Die Evangelische Stadtkirchengemeinde Remscheid lebt in enger ökumenischer Verbundenheit mit der der katholischen Pfarrgemeinde St. Suitbertus/ St. Josef und der Evangelischen Johanneskirchengemeinde. Mit diesen Partnern, sowie der ehemaligen Methodistischen Gemeinde Remscheids, wurde am 19. November 2008 eine ökumenische Partnerschaftserklärung unterzeichnet, die die Grundlage der Nachbarschaftsökumene bildet. Hierin verpflichten sich die PartnerInnen dazu, ihre geistliche Gemeinschaft zu fördern und auszubauen. Gemeinsam haben wir uns folgende Ziele gesetzt:

  • Zu besonderen Gelegenheiten sollen gemeinsame Gottesdienste bzw. Andachten durchgeführt werden (Ökumenisches Gemeindefest, Stadtteilfeste, Schulgottesdienste, Passionszeit, Fronleichnam, Buß- und Bettag, Ökumenische Kinderbibelwoche, Ideeller Weihnachtsmarkt)
  • Das jährliche ökumenische Gemeindefest soll als Höhepunkt des gemeinsamen Gemeindelebens gefeiert werden. Durch regelmäßige gemeinsame Veranstaltungen soll der ökumenische Dialog gefördert werden und durch gegenseitige Besuche Fremdheit abgebaut werden. Kontakte zwischen den Gruppen und Arbeitsbereichen (z.B. Jugendarbeit, Citykirche) sollen durch gemeinsame Aktivitäten ausgeweitet werden. An Höhepunkten des Gemeindelebens (Festgottesdienste, Feste, Jubiläen, Amtseinführungen) sollen sich die ökumenischen Partner gegenseitig einladen und zur Mitwirkung ermutigen.
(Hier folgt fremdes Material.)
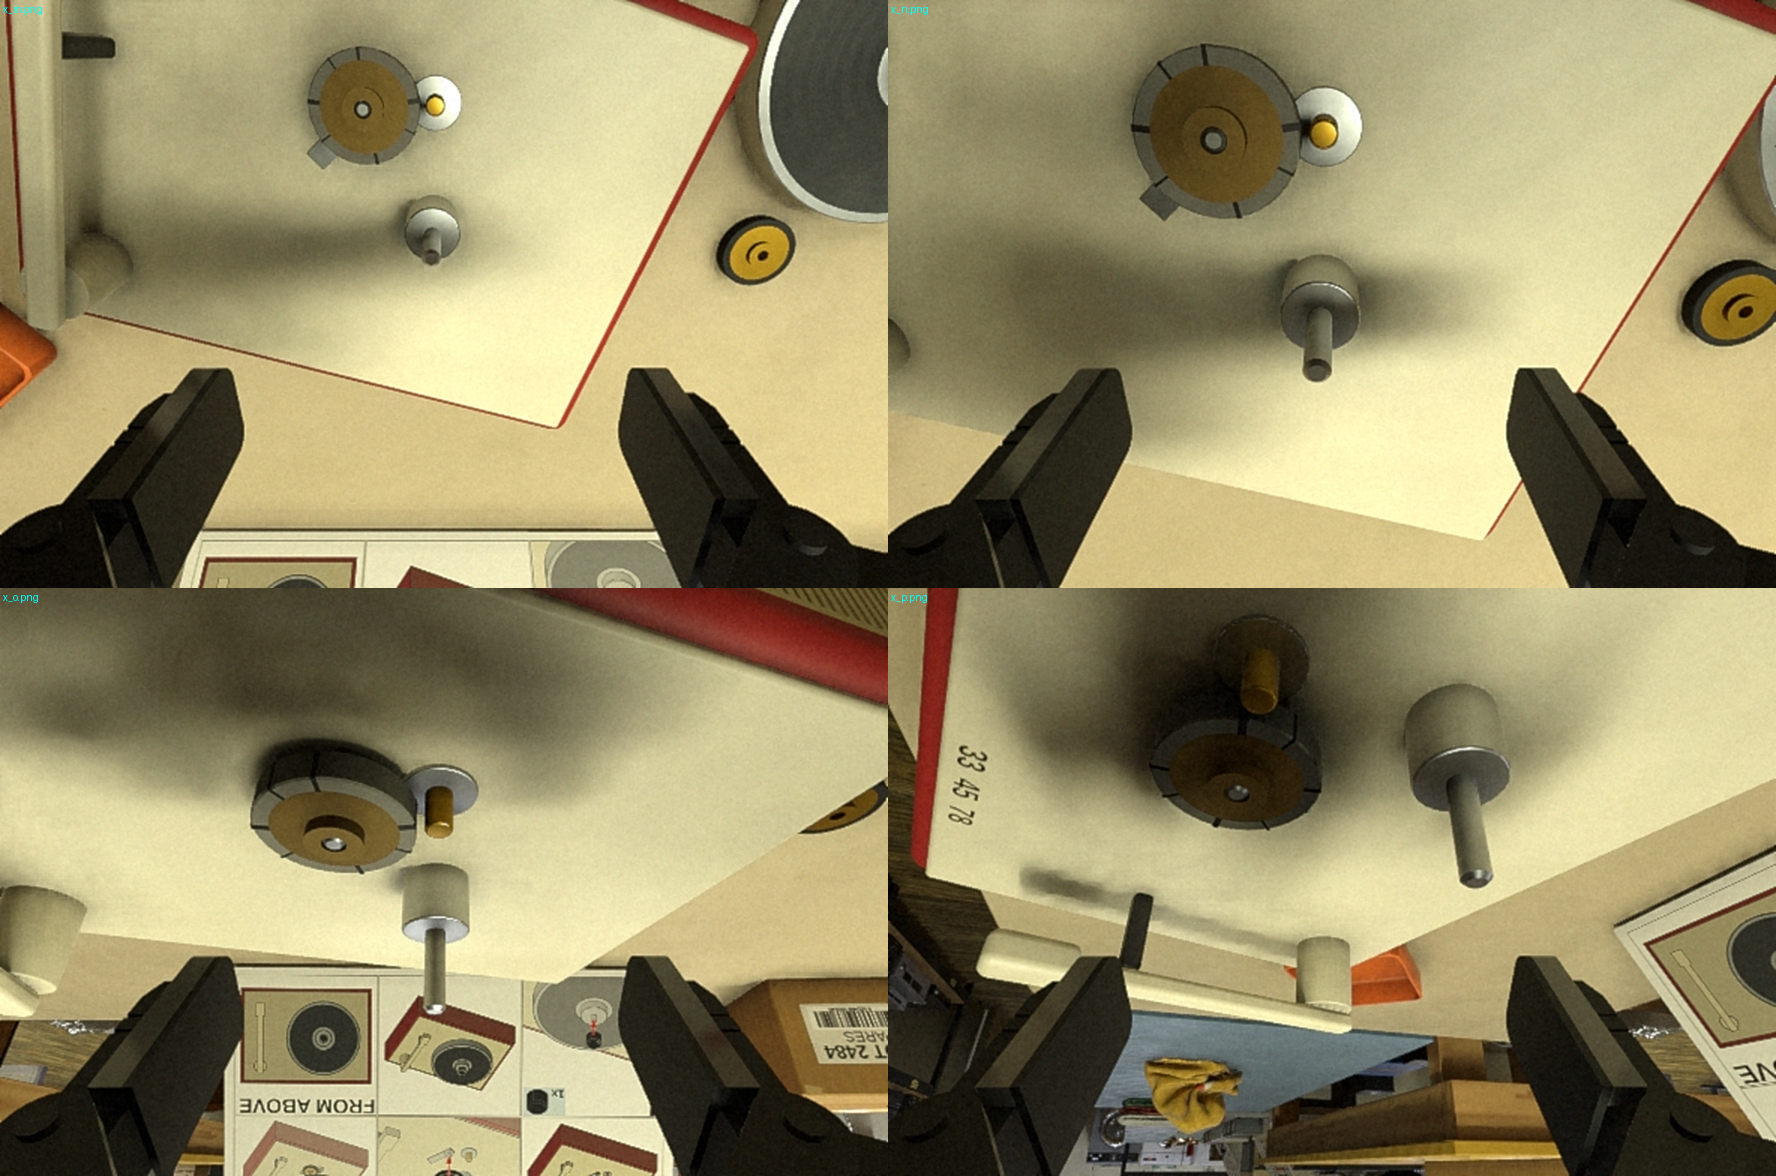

Die Nachbargemeinden sollen einander informieren (persönlich, im Gemeindebrief, in den gottesdienstlichen Abkündigungen, ökumenischer Arbeitskreis), einander helfen und füreinander beten (öffentlich im Gottesdienst und persönlich).

Das ökumenische Miteinander soll außerdem verbindliche Formen haben:

  • Die Seelsorger/innen der Gemeinden treffen sich in regelmäßigen Abständen, die MitarbeiterInnen nach Bedarf, um ökumenische Aktivitäten miteinander abzustimmen.
  • Der ökumenische Arbeitskreis Stadtmitte regt gemeinsame Aktionen an.
  • In zweijährigem Abstand tagen am Buß- und Bettag die Leitungsgremien der drei Gemeinden gemeinsam mit dem ökumenischen Arbeitskreis, um über ökumenische Entwicklungen zu beraten.
  • Ökumene soll als ein offener Prozess verstanden werden.

Neben der im Partnerschaftsvertrag geregelten Nachbarschaftsökumene pflegt die Gemeinde ökumenische Beziehungen zur Arbeitsgemeinschaft Christlicher Kirchen. Außerdem fühlt sich die Stadtkirchengemeinde verbunden mit verschiedenen ökumenischen Einzelinitiativen der weltweiten Ökumene z.B. Christusträger in Vanga, Initiative Pskow in der EKiR, Gesellschaft für Jüdisch-Christliche Zusammenarbeit.